Une emprise constante sur la société
Partiellement démantelé au moment de la transition en 1992 (2), le KGB (Comité de la sécurité de l'État) est associé aux pages les plus noires de l'histoire de l'URSS. Baptisé tour à tour Vetcheka, GPOu, NKVD, MGB et KGB, ce service sinistre a orchestré la collectivisation des terres en 1929, les purges de la fin des années 1930 et les déportations de millions de citoyens soviétiques durant toute l'époque stalinienne, sans oublier la traque des dissidents dans les années 1970-1980. Véritable police des moeurs et de la pensée, le KGB devait contribuer, par la peur et la répression, à forger cet « homme nouveau » qu'avait imaginé le projet bolchevique. Tout-puissant, il se trouvait « au-dessus de tout ce qui vit », pour reprendre la formule d'Alexandre Soljenitsyne.
En ce début de xxie siècle, son descendant direct, le FSB (Service fédéral de sécurité), est lui aussi omniprésent. Au Parquet, il s'est constitué partie civile lors des procès intentés aux « scientifiques-espions » (3). À la Douma (la chambre basse du Parlement), ses représentants assistent à l'élaboration des lois les plus sensibles. Aucun texte important n'est voté sans leur aval. Et c'est par eux que les sociétés étrangères devront désormais passer pour investir dans les secteurs « stratégiques » de l'économie (4).
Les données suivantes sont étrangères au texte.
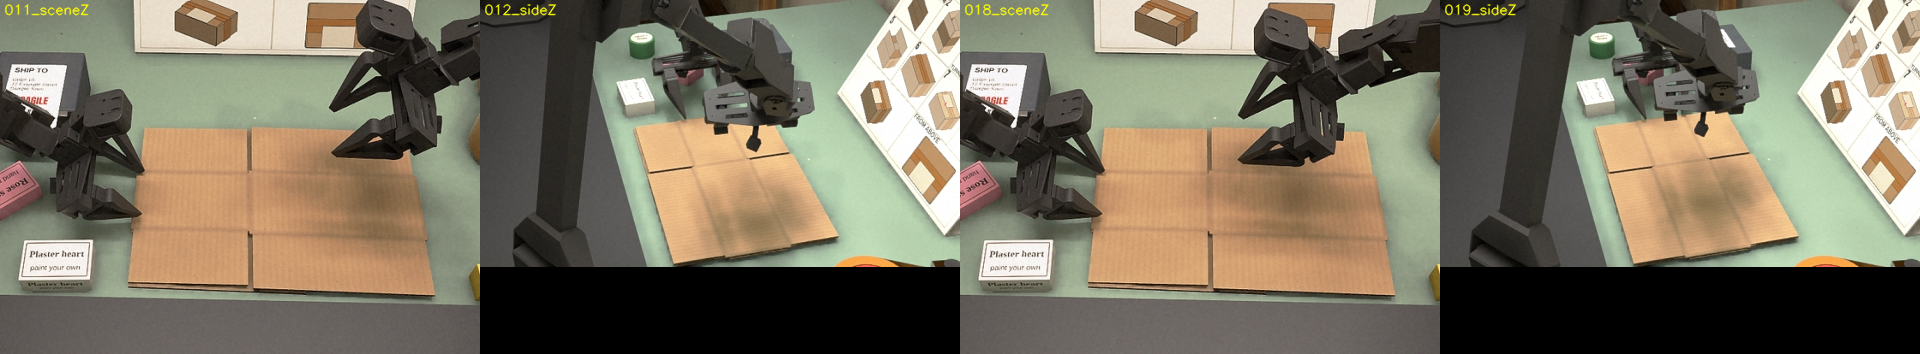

De la commercialisation des alcools à l'organisation des scrutins, rien n'échappe à la vigilance des « services ». Le FSB a ainsi été chargé par Vladimir Poutine d'« assurer le respect de l'ordre et de la loi » à l'occasion des prochaines élections - législatives en décembre 2007 et présidentielle en mars 2008. En exhortant ses ex-collègues à « protéger la société de l'extrémisme et de l'intolérance religieuse et ethnique», le président a de facto restauré l'institution dans son ancienne fonction de police politique. En effet, ces notions - et, en particulier, celle d'« extrémisme » - peuvent être mises à toutes les sauces (5)...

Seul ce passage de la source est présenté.